The Shock Doctrine is an ideology that surfaced about 50 years ago and it is the idea that the government uses fear from conflicts to distract and over encumber citizens so that certain laws that would normally be denied can be legislated. This happens in the wake of disasters and conflicts when citizens are too emotionally and physically battered to put up any resistance to the laws being passed by the government. Generally the laws being passed during this time of conflict revolve around Milton Friedman’s neoliberal idea of a free market and that there should be little restrictions that surround corporations. These laws give corporations vast amounts of economic freedom and cause them and their business to economically sky rocket. The Shock Doctrine has been used to forward legislation by several governments such as; Chile, Russia, Britain, and even the United States.

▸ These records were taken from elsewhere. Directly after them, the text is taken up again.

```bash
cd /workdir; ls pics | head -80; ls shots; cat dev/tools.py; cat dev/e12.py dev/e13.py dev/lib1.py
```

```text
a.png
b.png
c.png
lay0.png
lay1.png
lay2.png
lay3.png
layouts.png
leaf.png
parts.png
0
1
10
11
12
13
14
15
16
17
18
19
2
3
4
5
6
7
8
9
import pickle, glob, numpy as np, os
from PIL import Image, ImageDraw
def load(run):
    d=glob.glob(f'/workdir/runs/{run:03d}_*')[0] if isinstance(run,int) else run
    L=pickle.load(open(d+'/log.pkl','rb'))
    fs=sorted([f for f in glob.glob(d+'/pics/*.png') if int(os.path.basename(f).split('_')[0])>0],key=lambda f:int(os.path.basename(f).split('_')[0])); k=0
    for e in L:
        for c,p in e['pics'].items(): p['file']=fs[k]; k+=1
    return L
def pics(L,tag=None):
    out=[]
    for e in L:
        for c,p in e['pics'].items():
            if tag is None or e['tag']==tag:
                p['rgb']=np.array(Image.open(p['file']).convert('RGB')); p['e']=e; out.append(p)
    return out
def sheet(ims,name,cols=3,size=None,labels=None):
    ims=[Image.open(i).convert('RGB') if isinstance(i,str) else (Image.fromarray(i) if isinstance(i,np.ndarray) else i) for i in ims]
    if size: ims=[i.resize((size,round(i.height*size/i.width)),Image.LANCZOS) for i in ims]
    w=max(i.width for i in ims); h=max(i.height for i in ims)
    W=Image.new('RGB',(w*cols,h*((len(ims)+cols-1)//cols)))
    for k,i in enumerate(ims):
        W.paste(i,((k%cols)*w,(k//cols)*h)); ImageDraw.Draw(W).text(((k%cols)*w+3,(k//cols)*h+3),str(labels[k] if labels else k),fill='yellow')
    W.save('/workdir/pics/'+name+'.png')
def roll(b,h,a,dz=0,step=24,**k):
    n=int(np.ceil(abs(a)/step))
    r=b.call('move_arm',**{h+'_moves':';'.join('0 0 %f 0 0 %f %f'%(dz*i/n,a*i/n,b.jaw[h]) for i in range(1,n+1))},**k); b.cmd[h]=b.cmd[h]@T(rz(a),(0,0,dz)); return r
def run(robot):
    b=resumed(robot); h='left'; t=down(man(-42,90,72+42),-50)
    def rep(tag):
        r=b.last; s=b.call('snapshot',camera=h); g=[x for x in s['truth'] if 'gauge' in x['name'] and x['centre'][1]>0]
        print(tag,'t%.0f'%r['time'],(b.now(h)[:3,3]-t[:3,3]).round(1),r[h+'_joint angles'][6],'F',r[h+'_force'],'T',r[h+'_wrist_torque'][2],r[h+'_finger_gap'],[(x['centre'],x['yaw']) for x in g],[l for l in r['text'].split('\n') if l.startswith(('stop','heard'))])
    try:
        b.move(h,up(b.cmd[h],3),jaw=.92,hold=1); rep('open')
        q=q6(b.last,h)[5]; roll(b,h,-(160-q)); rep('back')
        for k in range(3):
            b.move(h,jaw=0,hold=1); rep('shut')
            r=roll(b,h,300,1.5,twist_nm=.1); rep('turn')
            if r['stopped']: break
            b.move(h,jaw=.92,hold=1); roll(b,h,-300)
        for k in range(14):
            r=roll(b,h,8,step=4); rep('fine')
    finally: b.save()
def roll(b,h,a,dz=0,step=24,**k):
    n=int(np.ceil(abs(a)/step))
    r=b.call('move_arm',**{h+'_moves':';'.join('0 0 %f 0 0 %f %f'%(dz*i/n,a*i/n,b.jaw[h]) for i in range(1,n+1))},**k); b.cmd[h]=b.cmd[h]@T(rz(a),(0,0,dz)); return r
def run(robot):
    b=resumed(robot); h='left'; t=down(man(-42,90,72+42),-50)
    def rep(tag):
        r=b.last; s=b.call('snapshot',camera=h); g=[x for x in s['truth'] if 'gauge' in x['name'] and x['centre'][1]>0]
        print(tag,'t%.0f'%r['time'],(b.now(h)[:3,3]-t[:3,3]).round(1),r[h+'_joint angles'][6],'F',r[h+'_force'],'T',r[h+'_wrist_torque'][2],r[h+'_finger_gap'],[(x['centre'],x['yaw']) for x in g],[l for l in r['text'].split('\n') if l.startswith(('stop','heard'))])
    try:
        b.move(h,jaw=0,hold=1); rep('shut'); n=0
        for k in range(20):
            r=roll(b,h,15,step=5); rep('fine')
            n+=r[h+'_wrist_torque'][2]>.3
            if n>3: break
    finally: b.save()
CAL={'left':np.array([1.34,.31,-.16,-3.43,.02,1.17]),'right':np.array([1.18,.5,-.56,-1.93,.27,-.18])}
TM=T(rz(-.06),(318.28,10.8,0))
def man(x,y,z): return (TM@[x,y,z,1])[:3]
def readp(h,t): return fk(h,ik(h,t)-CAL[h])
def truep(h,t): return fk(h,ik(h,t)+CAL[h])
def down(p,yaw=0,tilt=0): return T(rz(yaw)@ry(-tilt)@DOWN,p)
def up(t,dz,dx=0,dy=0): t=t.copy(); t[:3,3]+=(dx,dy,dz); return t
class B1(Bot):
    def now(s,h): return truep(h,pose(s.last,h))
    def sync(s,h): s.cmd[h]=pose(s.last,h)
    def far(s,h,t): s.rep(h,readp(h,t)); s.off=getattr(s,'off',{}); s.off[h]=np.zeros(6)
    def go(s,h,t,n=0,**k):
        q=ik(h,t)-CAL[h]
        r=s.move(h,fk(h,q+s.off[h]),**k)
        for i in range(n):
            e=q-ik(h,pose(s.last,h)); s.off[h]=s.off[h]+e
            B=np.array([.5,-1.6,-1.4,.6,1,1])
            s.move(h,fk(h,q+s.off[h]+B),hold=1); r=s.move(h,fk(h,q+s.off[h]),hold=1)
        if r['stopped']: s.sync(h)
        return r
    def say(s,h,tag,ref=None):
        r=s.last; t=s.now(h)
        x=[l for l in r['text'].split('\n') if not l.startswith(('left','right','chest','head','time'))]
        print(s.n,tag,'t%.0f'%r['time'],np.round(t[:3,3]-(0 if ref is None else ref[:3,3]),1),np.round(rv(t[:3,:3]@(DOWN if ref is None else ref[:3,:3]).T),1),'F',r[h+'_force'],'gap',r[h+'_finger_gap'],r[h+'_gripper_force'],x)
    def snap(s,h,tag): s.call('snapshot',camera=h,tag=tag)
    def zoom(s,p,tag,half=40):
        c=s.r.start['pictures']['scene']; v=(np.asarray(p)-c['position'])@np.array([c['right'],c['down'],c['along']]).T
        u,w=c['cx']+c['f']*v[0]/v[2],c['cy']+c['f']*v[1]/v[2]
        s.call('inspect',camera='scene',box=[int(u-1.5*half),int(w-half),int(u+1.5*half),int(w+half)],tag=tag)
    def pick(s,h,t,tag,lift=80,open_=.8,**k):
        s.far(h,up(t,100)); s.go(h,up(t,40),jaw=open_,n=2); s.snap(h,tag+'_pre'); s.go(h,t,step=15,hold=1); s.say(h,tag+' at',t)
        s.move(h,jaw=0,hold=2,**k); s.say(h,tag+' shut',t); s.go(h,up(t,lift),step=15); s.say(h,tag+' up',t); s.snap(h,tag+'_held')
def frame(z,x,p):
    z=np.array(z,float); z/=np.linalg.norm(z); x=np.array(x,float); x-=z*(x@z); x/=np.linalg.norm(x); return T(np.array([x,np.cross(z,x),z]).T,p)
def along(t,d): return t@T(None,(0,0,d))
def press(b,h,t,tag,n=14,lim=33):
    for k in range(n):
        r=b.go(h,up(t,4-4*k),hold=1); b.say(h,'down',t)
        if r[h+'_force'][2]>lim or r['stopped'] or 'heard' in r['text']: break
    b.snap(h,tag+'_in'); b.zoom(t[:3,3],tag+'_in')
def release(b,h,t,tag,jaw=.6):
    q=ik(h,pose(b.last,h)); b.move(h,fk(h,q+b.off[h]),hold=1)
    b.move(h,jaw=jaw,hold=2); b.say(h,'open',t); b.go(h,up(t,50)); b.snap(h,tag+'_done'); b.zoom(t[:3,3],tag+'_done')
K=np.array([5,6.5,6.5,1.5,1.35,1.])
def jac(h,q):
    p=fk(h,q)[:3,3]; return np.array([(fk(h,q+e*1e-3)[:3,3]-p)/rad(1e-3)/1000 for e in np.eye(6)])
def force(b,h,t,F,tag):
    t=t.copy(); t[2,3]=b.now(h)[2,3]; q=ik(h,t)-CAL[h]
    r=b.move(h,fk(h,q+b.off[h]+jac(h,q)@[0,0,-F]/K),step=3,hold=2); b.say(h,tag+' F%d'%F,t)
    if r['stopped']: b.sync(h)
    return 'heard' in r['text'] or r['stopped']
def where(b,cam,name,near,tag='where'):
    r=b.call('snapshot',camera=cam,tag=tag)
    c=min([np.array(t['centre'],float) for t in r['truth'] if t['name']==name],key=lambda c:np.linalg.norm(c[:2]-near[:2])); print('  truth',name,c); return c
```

Naomi Klein calls the Shock Doctrine an ideology, but what makes it an ideology. To answer this question ideology must be defined; sociologists would define ideology as knowledge that has been distorted by social, economic, or political interests. The Shock Doctrine uses the crippling capability of fear and panic to obscure the population’s beliefs causing them either to not stop or support government’s legislature that they normally would not. For example, the United States used 9/11 to push through neoliberal reforms and privatize the U.S. military, this is not a regulation that would have passed in a non-chaotic time and the government used the fear and confusion of the people to pass this reform (Klein, 2007).
The Shock Doctrine is very apparently there to benefit the upper class of societies and harm the lower class. In Russia for example, Boris Yeltsin us...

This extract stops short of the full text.